Well, that’s because I come by my passion for gingersnaps honestly, and the rest of my family wants me to make them, too.

 

gluten free gingersnaps on plate

Thus when a reader pointed me to a different version of gingersnaps that she loved to make with my gfJules Flour, I was not surprisingly intrigued. These gingersnaps are called “Ivin’s Famous Spice Wafers”, and they’re described as a more complex cookie than a traditional gingersnap, boasting plenty of all the spices I (and my entire family, apparently) love in the fall: cinnamon; allspice; nutmeg; ginger; cloves …. 

The reader said she missed this Philadelphia favorite after going gluten free, but had found a copycat glutenous recipe in which she used my gfJules Flour with great results.

gluten free gingersnaps on pan CU
Thin gluten free gingersnaps made with egg.

 

I didn’t try the recipe for awhile because I was trying to exercise restraint. Turns out my cautionary approach was prescient, as I’ve now made it 5 times (in one week), tweaking the recipe via super high-tech family-wide taste-testing. (Hence the reason all these cookies look a bit different — vegan/not; blackstrap molasses/ordinary molasses; refrigerated dough/not; different baking rack positions … etc.)

For the prettiest, most spice wafer-looking cookies, use the egg rather than applesauce option if you can. We preferred ordinary molasses for flavor, but blackstrap molasses is yummy too. I added and modified the spices to suit our tastes, but obviously feel free to adjust to suit yours.

gluten free gingersnaps on rack
Vegan thin gluten free gingersnaps cookies.

 

For all my fellow gingersnap lovers, I’m thrilled to be able to give you yet another gluten free option!
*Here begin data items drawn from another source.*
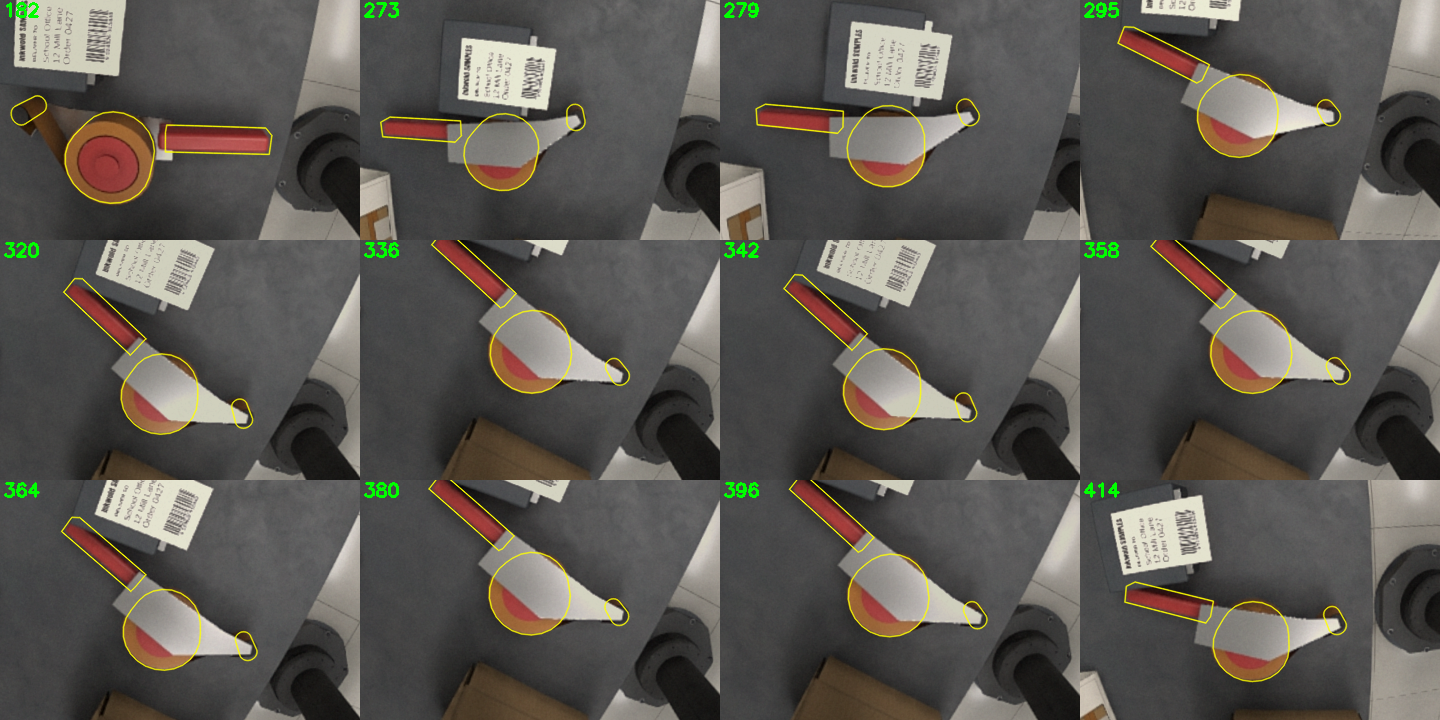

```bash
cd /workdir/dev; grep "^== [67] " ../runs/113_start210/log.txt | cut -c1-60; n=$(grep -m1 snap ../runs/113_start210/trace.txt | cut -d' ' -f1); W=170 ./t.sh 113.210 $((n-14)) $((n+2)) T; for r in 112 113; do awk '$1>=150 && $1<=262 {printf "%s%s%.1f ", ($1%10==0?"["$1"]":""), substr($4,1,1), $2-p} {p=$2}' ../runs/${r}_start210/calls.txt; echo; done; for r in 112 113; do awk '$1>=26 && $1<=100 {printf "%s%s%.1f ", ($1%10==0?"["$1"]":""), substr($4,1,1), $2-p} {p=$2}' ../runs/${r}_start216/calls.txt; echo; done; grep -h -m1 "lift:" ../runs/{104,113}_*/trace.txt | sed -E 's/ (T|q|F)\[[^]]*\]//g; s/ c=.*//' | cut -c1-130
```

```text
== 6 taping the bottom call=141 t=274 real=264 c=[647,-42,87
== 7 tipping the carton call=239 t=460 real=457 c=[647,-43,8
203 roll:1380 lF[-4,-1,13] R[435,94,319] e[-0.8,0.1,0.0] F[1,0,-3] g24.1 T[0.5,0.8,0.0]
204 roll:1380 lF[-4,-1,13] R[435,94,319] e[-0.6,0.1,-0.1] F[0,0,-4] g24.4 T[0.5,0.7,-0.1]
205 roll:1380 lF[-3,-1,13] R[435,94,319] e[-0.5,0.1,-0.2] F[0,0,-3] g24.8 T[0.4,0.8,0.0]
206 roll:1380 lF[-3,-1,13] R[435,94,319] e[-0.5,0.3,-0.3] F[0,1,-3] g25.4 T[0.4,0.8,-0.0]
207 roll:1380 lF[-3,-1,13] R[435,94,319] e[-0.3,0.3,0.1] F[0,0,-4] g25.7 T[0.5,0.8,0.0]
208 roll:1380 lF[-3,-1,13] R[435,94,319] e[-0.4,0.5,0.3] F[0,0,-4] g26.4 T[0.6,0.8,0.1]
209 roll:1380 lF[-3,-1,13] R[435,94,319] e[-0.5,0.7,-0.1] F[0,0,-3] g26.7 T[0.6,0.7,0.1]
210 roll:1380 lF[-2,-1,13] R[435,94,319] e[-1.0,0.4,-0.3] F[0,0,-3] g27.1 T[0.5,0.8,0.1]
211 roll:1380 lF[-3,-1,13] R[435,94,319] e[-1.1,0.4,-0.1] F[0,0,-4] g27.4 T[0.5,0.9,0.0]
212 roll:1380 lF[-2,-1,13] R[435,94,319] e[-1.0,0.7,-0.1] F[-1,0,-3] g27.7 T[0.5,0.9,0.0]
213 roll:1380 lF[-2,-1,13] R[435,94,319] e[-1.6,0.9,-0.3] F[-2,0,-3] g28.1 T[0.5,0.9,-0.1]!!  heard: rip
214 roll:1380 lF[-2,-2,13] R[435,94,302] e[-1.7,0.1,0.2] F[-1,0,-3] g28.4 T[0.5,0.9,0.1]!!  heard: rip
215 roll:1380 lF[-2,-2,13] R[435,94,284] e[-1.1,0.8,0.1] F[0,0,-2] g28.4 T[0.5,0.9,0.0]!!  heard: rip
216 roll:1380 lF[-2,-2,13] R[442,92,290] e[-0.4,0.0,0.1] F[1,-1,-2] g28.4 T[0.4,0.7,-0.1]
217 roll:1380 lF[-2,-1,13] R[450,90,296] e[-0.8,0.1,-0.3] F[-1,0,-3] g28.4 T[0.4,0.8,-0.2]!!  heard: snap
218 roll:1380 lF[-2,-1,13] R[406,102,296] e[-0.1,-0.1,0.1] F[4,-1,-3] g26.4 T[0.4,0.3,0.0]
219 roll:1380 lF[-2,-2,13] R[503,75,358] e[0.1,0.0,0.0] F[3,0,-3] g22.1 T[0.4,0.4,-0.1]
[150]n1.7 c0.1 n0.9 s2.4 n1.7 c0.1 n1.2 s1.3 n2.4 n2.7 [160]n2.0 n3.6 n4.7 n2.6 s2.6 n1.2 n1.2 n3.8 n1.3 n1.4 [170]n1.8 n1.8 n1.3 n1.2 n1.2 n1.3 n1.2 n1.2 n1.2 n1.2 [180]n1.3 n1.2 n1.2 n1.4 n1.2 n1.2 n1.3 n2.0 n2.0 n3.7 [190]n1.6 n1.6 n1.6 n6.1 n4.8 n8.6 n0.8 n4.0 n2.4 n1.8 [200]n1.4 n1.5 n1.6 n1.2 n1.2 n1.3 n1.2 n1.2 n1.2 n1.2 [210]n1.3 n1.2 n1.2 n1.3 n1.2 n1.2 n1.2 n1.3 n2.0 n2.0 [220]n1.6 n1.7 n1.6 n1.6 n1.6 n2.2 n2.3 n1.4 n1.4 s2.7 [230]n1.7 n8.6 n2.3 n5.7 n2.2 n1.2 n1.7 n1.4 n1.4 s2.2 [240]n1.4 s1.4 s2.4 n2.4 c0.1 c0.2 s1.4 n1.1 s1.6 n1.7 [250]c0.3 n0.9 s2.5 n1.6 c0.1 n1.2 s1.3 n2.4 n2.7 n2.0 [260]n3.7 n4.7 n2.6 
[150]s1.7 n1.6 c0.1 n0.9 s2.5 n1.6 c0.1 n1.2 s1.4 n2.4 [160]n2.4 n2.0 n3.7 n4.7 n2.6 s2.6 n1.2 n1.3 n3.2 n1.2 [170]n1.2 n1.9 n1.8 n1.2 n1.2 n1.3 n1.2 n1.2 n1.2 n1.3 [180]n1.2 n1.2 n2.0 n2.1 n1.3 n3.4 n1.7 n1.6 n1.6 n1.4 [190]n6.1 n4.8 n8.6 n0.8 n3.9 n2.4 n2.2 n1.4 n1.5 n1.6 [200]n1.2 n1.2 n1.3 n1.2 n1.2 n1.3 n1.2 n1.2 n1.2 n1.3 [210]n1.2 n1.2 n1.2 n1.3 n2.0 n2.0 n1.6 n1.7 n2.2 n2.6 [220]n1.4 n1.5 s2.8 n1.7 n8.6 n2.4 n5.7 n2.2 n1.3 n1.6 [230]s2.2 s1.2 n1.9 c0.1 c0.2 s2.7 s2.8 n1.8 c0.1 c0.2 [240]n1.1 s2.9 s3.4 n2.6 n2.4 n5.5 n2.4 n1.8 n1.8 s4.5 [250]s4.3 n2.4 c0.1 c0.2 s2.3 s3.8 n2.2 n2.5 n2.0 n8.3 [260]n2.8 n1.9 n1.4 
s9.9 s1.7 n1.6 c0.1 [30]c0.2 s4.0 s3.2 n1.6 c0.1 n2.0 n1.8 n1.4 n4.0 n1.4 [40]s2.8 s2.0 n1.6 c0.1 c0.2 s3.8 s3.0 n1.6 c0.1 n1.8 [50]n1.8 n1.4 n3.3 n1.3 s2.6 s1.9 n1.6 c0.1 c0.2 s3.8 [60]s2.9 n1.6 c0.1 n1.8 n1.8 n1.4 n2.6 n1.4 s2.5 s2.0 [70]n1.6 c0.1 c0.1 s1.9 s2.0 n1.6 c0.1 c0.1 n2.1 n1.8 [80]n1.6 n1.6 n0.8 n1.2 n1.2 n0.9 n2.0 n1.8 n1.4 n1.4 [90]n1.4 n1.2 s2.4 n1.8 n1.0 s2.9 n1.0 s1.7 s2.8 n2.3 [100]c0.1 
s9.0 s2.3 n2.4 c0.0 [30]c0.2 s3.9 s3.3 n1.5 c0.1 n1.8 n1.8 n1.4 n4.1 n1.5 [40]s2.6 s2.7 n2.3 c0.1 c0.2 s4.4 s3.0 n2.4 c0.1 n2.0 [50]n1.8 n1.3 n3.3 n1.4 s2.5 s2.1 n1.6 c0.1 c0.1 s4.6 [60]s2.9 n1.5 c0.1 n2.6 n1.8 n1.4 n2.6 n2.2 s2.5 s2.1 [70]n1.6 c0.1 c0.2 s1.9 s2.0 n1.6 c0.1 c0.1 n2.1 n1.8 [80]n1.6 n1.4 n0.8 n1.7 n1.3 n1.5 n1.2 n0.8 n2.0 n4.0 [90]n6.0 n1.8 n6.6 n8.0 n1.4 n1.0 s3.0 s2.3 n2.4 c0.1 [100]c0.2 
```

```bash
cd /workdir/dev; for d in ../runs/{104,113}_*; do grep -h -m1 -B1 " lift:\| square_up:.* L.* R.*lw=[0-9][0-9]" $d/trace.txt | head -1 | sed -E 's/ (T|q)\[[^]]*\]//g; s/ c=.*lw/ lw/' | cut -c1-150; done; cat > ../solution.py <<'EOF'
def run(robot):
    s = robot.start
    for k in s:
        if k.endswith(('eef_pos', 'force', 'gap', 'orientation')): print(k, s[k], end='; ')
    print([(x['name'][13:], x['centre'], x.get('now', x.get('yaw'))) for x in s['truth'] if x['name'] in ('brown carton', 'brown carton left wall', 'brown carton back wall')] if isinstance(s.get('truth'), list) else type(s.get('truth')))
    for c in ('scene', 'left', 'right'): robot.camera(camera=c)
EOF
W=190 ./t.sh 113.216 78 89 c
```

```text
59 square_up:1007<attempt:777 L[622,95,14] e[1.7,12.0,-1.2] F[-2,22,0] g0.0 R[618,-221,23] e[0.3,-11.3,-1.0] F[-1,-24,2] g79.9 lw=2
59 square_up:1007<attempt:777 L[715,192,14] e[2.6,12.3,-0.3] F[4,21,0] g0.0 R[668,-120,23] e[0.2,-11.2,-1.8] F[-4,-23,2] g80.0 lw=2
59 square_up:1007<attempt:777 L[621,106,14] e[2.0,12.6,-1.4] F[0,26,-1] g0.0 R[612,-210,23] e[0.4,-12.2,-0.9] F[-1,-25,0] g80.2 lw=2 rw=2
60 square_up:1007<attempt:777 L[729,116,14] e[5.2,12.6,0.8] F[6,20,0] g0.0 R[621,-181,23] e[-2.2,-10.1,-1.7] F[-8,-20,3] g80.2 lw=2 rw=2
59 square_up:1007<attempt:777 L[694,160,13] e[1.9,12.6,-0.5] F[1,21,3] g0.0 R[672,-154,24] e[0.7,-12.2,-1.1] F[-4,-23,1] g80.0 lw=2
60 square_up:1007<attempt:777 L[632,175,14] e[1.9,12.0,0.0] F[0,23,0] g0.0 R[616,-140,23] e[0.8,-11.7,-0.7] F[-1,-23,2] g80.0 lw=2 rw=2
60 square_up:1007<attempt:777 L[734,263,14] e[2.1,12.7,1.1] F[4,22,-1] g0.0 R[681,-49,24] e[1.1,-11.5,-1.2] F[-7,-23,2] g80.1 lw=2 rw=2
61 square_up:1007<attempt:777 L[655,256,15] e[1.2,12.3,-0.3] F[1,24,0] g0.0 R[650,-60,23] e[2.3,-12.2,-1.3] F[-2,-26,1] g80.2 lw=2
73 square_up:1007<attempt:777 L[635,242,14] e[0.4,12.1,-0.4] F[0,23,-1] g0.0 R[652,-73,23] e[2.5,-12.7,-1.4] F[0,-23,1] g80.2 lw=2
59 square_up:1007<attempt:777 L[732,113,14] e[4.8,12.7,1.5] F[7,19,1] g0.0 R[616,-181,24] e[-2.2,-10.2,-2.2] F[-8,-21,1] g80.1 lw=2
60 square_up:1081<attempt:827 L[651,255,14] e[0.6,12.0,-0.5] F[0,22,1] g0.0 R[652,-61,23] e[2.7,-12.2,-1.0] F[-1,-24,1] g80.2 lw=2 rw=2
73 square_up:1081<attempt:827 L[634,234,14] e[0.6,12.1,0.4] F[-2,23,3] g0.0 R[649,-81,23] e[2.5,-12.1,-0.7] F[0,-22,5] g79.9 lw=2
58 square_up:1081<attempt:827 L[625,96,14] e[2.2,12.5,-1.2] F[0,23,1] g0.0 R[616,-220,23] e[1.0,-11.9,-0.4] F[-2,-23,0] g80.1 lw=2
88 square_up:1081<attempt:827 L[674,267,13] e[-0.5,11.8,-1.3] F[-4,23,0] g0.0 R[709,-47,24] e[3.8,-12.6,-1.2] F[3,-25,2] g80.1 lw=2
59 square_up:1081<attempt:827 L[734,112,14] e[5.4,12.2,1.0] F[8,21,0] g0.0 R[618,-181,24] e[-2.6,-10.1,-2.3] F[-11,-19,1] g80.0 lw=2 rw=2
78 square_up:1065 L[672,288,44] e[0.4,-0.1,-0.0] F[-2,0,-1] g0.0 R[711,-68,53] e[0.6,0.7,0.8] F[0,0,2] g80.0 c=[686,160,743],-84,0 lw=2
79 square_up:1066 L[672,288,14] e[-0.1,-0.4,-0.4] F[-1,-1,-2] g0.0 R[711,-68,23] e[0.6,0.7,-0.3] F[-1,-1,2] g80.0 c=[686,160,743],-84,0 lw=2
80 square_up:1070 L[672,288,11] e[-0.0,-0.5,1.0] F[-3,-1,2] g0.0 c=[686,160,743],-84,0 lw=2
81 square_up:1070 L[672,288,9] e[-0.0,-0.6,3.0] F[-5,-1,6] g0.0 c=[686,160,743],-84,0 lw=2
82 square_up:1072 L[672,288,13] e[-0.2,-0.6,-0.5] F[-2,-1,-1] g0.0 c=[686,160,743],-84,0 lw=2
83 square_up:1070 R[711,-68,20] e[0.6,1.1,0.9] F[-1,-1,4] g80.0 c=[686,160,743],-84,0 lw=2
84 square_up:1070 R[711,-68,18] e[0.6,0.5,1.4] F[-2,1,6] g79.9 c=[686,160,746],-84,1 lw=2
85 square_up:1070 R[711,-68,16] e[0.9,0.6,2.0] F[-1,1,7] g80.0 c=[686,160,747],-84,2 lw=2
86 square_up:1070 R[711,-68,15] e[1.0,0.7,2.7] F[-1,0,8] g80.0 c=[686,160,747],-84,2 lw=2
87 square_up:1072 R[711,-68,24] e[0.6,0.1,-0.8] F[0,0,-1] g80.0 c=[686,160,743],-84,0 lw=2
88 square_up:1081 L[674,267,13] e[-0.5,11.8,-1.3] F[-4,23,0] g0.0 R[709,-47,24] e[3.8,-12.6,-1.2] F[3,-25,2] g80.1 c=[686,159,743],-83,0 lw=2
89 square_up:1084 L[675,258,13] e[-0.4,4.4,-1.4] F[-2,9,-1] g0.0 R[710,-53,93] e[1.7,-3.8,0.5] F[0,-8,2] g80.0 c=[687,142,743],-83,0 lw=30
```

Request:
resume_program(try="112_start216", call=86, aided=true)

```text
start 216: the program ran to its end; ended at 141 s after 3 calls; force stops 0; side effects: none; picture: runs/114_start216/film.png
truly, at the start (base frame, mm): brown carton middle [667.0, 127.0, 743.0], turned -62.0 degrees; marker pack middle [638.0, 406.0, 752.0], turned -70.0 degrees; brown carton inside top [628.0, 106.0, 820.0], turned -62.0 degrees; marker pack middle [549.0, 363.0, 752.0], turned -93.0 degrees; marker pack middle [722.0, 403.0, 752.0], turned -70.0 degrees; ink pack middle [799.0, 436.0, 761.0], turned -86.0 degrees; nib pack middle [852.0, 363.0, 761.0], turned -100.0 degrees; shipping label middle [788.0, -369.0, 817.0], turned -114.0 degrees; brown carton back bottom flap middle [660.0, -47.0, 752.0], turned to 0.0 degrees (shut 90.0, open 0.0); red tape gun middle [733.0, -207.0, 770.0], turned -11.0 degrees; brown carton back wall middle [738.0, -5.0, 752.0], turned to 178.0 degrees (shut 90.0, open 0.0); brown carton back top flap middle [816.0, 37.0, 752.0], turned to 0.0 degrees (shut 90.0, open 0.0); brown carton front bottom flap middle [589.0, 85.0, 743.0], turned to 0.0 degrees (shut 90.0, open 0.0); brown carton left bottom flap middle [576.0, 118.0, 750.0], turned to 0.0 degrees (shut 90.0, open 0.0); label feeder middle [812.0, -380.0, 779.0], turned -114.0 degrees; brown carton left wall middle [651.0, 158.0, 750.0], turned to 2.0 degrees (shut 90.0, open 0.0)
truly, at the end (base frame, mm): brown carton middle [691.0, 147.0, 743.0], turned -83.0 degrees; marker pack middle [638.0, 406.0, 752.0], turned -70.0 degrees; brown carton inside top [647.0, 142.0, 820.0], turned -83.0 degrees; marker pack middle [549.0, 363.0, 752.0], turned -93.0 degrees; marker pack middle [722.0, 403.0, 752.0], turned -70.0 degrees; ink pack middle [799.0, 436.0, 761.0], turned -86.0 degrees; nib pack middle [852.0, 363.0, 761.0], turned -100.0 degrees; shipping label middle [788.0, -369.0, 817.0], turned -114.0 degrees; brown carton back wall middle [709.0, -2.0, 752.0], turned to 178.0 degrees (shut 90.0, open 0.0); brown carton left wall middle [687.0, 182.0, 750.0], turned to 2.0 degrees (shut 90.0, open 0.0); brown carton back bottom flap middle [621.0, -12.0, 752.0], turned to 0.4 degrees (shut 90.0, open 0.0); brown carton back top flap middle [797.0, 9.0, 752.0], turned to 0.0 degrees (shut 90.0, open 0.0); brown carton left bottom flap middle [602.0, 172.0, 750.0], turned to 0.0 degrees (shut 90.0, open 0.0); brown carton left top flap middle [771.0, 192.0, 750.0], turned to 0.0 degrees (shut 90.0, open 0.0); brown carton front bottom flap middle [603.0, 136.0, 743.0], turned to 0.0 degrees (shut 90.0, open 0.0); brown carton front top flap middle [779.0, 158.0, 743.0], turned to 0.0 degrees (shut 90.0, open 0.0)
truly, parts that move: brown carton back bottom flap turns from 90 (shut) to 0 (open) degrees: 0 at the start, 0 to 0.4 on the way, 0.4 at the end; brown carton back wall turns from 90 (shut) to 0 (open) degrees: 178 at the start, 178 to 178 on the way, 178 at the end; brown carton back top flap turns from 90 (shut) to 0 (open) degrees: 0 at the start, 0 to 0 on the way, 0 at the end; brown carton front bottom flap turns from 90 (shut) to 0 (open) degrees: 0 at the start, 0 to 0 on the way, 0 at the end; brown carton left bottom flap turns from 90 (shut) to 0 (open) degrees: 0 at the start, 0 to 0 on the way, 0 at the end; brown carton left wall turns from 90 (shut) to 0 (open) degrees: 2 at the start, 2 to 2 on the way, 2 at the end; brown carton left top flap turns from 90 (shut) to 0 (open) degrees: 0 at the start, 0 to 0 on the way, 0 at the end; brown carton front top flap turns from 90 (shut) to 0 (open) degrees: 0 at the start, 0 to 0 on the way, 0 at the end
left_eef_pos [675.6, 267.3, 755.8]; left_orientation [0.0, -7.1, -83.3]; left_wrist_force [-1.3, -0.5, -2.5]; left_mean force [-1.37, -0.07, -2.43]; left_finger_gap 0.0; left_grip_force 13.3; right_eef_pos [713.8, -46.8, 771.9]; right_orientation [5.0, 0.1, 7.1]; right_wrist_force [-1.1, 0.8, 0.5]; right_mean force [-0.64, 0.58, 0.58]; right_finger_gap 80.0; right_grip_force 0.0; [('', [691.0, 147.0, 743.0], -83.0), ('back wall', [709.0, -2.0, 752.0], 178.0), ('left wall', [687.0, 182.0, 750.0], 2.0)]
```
If you’ve tried my gfJules Gluten Free Graham Cracker & Gingernsap Mix, you know that it makes great gluten free graham crackers or crunchy gingersnaps. And if you’ve tried my other gluten free gingernsap recipe, you know that it makes soft and chewy gingersnaps.

So this new recipe for thin gluten free gingersnaps (or “Thingersnaps” as my husband has called them!) fills the void in between: they can be soft or crunchier, but they’re thin and just perfect for snacking. They’re also a yummy stand-in for graham crackers in fall s’mores! 

gluten free gingersnaps on side
Thin gluten free gingersnaps made with applesauce in place of egg.

 

If you’re making them vegan or prefer a softer cookie, choose applesauce instead of the egg ingredient. If you like them extra crunchy, cook on a rack farther away from the heating element so they don’t burn, and bake for at least 13 minutes, checking to be sure they’re not getting too brown every minute or so after.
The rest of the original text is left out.